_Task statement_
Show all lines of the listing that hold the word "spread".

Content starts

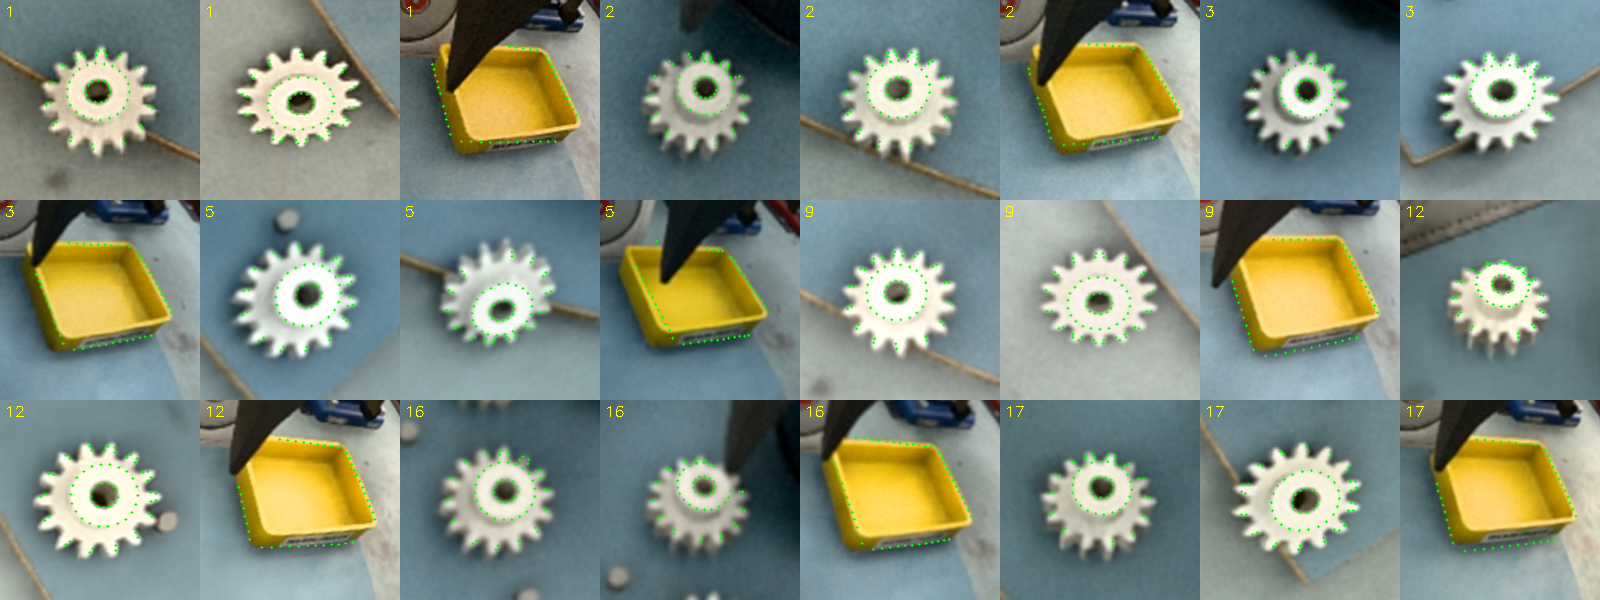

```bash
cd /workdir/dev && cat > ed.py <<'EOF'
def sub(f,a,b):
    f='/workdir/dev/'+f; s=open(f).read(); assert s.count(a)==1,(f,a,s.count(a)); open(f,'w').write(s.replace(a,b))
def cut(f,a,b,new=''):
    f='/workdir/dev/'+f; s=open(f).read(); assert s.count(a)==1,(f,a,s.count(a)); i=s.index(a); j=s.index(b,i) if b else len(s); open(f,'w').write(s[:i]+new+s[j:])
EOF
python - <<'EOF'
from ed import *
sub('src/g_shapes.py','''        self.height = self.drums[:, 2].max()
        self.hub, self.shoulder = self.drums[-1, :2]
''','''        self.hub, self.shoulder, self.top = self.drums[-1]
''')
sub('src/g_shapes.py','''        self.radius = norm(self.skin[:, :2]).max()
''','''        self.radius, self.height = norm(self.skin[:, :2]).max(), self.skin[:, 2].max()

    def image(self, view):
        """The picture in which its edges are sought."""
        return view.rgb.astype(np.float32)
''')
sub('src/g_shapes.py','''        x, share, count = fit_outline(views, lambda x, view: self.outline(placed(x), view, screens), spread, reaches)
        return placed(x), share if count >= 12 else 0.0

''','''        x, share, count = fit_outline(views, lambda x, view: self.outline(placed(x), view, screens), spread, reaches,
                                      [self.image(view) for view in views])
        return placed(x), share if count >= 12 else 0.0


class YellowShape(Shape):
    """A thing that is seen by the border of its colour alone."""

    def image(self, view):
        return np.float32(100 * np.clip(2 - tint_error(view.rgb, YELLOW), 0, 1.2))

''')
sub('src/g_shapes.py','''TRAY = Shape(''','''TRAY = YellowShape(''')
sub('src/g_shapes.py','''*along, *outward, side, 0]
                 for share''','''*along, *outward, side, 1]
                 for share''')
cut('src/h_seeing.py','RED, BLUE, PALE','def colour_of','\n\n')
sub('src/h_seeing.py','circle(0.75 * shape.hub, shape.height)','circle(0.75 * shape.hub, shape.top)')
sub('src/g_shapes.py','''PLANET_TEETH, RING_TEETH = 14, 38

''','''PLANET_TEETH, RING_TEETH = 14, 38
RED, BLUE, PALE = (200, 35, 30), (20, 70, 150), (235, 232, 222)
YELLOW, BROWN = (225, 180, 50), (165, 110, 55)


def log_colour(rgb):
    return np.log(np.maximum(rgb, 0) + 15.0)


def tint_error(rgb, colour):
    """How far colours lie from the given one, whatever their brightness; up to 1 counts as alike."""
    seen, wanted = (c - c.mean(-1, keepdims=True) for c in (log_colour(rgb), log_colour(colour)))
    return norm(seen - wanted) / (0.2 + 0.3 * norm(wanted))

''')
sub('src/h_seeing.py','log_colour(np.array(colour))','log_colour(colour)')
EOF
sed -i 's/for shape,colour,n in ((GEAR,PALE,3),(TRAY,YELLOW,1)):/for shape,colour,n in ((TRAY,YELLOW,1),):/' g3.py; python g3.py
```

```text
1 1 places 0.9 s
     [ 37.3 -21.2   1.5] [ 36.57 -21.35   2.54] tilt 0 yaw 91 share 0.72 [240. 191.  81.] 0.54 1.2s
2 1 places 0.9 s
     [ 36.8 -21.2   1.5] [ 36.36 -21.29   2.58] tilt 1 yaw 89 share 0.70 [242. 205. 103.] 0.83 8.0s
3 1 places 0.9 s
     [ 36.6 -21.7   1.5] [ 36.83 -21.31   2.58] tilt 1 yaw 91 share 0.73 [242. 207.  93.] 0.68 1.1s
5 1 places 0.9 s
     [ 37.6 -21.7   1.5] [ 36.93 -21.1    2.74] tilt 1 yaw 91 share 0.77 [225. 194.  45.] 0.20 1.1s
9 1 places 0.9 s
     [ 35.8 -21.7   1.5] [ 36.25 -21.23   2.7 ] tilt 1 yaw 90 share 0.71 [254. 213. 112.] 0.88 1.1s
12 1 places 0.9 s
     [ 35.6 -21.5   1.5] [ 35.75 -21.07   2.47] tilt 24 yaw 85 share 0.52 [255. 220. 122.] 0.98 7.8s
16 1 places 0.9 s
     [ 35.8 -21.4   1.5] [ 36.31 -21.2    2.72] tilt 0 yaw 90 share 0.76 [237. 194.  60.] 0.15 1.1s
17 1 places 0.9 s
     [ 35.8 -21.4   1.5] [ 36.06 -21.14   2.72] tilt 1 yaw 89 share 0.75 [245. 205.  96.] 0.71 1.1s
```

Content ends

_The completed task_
sub('src/g_shapes.py','''        x, share, count = fit_outline(views, lambda x, view: self.outline(placed(x), view, screens), spread, reaches)
''','''        x, share, count = fit_outline(views, lambda x, view: self.outline(placed(x), view, screens), spread, reaches,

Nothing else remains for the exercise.